Studies show that in most instances, it’s cheaper to retain an employee than it is to replace him or her, with replacement costs often estimated at 25% of the employee’s annual salary. In addition, this 25% does not account for the indirect opportunity costs of lost productivity (from searching for a replacement to the time it takes that replacement to ramp up), the potential loss of revenue and the potential deterioration of general employee morale because the turnover is forcing every team member to work longer hours to fill in the gaps.
So, while continued training and development will cost you money, it is important to view it as an investment in both your employees and your business. Furthermore, it is absolutely key that you be strategic and thoughtful about what you offer as training and development opportunities within your business. The changes to consumers’ lives and how they experience new things as the result of the pandemic has opened up doors for training and development that would benefit you and the entire team.
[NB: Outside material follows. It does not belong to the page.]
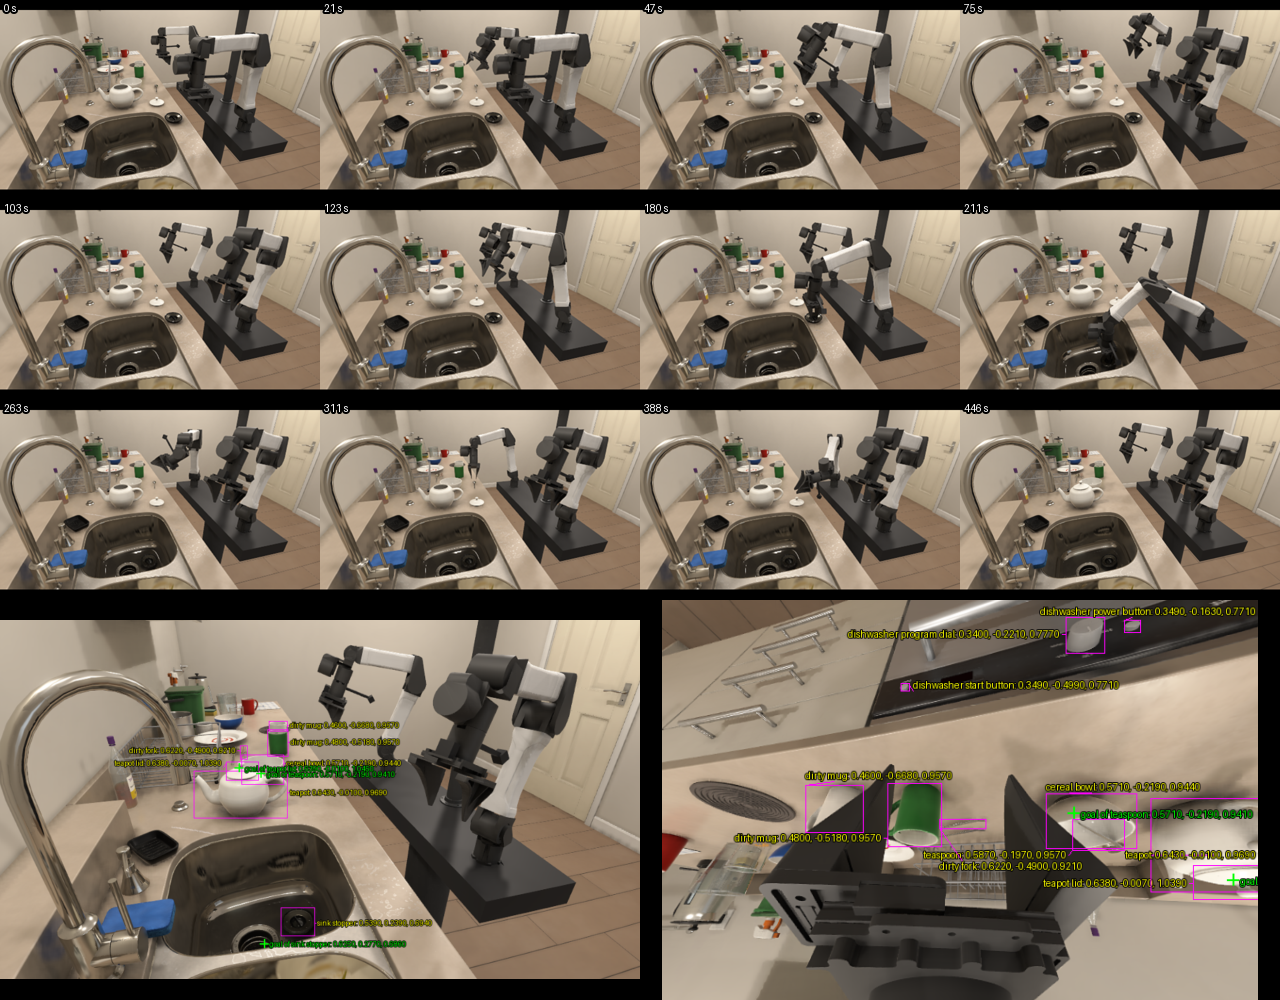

Families have been demanding that funeral service professionals utilize more technology to make things convenient (and they’re willing to pay extra for it) and provide transparency with online pricing. Training and development that improve staff competency and expertise in using technology tools for conducting virtual meetings, arrangement conferences and funeral services can be a great benefit to your business – and developmentally enriching for your employees. Moreover, training and development that immerses staff in commitment to customer service and consumer experience not only benefits your staff but your business as well. Training and development help to greatly reduce employee turnover. And what’s the benefit of building a great team if you can’t keep the group together?
There are no hard-and-fast secrets to successfully building a winning team. Certainly, having an open culture of communication and engagement among all employees is crucial. The five strategic principles we’ve discussed here also play key roles in how you maintain the culture and identity of your business. When you make the commitment to your team as their leader by predominantly thinking about and continually working to make the team better, that’s when you know you’ve reached that level of working on your business instead of just working in it.